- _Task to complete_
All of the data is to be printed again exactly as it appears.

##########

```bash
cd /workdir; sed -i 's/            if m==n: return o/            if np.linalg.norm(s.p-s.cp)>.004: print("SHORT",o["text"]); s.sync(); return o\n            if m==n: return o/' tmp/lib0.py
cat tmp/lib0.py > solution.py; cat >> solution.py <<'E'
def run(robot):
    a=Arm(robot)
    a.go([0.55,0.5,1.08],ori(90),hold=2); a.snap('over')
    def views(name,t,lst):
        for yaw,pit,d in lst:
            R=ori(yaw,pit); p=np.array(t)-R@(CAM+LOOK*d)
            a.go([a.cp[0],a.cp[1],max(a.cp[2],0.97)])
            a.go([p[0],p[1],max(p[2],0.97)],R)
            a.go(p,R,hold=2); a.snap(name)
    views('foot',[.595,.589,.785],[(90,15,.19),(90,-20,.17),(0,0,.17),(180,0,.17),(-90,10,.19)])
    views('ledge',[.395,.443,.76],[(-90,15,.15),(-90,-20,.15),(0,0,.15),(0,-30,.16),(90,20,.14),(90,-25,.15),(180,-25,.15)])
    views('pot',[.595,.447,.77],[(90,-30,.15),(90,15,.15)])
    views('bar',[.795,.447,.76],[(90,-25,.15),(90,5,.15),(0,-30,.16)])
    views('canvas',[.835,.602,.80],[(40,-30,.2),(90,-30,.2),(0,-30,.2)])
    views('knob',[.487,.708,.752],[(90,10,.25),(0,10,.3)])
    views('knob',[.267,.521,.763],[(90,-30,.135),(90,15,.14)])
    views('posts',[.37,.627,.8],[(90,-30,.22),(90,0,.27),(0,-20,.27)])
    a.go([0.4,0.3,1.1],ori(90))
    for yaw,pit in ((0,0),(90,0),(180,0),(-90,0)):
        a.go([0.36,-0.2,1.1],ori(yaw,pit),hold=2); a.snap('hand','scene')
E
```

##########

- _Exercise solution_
```bash
cd /workdir; sed -i 's/            if m==n: return o/            if np.linalg.norm(s.p-s.cp)>.004: print("SHORT",o["text"]); s.sync(); return o\n            if m==n: return o/' tmp/lib0.py
cat tmp/lib0.py > solution.py; cat >> solution.py <<'E'
def run(robot):
    a=Arm(robot)
    a.go([0.55,0.5,1.08],ori(90),hold=2); a.snap('over')
    def views(name,t,lst):
        for yaw,pit,d in lst:
            R=ori(yaw,pit); p=np.array(t)-R@(CAM+LOOK*d)
            a.go([a.cp[0],a.cp[1],max(a.cp[2],0.97)])
            a.go([p[0],p[1],max(p[2],0.97)],R)
            a.go(p,R,hold=2); a.snap(name)
    views('foot',[.595,.589,.785],[(90,15,.19),(90,-20,.17),(0,0,.17),(180,0,.17),(-90,10,.19)])
    views('ledge',[.395,.443,.76],[(-90,15,.15),(-90,-20,.15),(0,0,.15),(0,-30,.16),(90,20,.14),(90,-25,.15),(180,-25,.15)])
    views('pot',[.595,.447,.77],[(90,-30,.15),(90,15,.15)])
    views('bar',[.795,.447,.76],[(90,-25,.15),(90,5,.15),(0,-30,.16)])
    views('canvas',[.835,.602,.80],[(40,-30,.2),(90,-30,.2),(0,-30,.2)])
    views('knob',[.487,.708,.752],[(90,10,.25),(0,10,.3)])
    views('knob',[.267,.521,.763],[(90,-30,.135),(90,15,.14)])
    views('posts',[.37,.627,.8],[(90,-30,.22),(90,0,.27),(0,-20,.27)])
    a.go([0.4,0.3,1.1],ori(90))
    for yaw,pit in ((0,0),(90,0),(180,0),(-90,0)):
        a.go([0.36,-0.2,1.1],ori(yaw,pit),hold=2); a.snap('hand','scene')
E
```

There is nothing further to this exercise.